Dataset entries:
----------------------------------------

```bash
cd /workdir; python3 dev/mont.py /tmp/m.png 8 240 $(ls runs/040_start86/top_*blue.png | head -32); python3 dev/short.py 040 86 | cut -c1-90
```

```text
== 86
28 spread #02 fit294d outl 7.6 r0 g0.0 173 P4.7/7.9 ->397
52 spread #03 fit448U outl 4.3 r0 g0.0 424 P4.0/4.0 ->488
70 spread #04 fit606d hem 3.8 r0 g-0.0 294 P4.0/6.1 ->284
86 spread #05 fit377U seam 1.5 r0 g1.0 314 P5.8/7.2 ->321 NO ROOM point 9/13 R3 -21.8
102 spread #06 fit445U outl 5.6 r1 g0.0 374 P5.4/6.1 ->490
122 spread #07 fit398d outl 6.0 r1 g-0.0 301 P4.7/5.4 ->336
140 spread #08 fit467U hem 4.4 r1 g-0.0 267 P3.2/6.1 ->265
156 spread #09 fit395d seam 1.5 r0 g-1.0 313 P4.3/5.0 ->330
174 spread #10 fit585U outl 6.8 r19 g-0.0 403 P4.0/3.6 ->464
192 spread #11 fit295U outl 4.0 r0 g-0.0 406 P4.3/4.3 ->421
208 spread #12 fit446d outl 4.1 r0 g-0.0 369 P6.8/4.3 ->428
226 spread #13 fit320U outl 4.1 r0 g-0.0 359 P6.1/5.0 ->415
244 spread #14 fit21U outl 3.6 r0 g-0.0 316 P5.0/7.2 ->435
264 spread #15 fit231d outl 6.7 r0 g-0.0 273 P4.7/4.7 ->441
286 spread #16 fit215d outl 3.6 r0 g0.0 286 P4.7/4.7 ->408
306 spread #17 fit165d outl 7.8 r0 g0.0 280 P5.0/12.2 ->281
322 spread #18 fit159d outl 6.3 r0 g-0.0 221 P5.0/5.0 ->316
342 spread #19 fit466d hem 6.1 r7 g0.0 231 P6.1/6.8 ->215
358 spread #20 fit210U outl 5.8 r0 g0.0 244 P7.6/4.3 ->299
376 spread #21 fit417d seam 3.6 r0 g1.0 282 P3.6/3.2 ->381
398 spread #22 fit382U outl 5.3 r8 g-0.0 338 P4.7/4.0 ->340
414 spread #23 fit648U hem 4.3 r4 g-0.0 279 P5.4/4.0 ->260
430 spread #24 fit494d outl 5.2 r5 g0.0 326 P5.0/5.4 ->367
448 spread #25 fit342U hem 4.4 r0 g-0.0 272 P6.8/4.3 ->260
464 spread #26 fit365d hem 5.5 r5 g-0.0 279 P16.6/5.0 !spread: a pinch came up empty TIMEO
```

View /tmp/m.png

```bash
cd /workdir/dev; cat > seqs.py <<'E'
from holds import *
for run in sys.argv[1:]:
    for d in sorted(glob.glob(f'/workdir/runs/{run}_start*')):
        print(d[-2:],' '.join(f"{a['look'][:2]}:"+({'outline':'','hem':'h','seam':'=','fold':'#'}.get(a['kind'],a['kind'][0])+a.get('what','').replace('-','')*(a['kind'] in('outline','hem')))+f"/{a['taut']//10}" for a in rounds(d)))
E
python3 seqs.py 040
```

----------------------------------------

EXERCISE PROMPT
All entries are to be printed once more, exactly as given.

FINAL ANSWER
```bash
cd /workdir; python3 dev/mont.py /tmp/m.png 8 240 $(ls runs/040_start86/top_*blue.png | head -32); python3 dev/short.py 040 86 | cut -c1-90
```

```text
== 86
28 spread #02 fit294d outl 7.6 r0 g0.0 173 P4.7/7.9 ->397
52 spread #03 fit448U outl 4.3 r0 g0.0 424 P4.0/4.0 ->488
70 spread #04 fit606d hem 3.8 r0 g-0.0 294 P4.0/6.1 ->284
86 spread #05 fit377U seam 1.5 r0 g1.0 314 P5.8/7.2 ->321 NO ROOM point 9/13 R3 -21.8
102 spread #06 fit445U outl 5.6 r1 g0.0 374 P5.4/6.1 ->490
122 spread #07 fit398d outl 6.0 r1 g-0.0 301 P4.7/5.4 ->336
140 spread #08 fit467U hem 4.4 r1 g-0.0 267 P3.2/6.1 ->265
156 spread #09 fit395d seam 1.5 r0 g-1.0 313 P4.3/5.0 ->330
174 spread #10 fit585U outl 6.8 r19 g-0.0 403 P4.0/3.6 ->464
192 spread #11 fit295U outl 4.0 r0 g-0.0 406 P4.3/4.3 ->421
208 spread #12 fit446d outl 4.1 r0 g-0.0 369 P6.8/4.3 ->428
226 spread #13 fit320U outl 4.1 r0 g-0.0 359 P6.1/5.0 ->415
244 spread #14 fit21U outl 3.6 r0 g-0.0 316 P5.0/7.2 ->435
264 spread #15 fit231d outl 6.7 r0 g-0.0 273 P4.7/4.7 ->441
286 spread #16 fit215d outl 3.6 r0 g0.0 286 P4.7/4.7 ->408
306 spread #17 fit165d outl 7.8 r0 g0.0 280 P5.0/12.2 ->281
322 spread #18 fit159d outl 6.3 r0 g-0.0 221 P5.0/5.0 ->316
342 spread #19 fit466d hem 6.1 r7 g0.0 231 P6.1/6.8 ->215
358 spread #20 fit210U outl 5.8 r0 g0.0 244 P7.6/4.3 ->299
376 spread #21 fit417d seam 3.6 r0 g1.0 282 P3.6/3.2 ->381
398 spread #22 fit382U outl 5.3 r8 g-0.0 338 P4.7/4.0 ->340
414 spread #23 fit648U hem 4.3 r4 g-0.0 279 P5.4/4.0 ->260
430 spread #24 fit494d outl 5.2 r5 g0.0 326 P5.0/5.4 ->367
448 spread #25 fit342U hem 4.4 r0 g-0.0 272 P6.8/4.3 ->260
464 spread #26 fit365d hem 5.5 r5 g-0.0 279 P16.6/5.0 !spread: a pinch came up empty TIMEO
```

View /tmp/m.png

```bash
cd /workdir/dev; cat > seqs.py <<'E'
from holds import *
for run in sys.argv[1:]:
    for d in sorted(glob.glob(f'/workdir/runs/{run}_start*')):
        print(d[-2:],' '.join(f"{a['look'][:2]}:"+({'outline':'','hem':'h','seam':'=','fold':'#'}.get(a['kind'],a['kind'][0])+a.get('what','').replace('-','')*(a['kind'] in('outline','hem')))+f"/{a['taut']//10}" for a in rounds(d)))
E
python3 seqs.py 040
```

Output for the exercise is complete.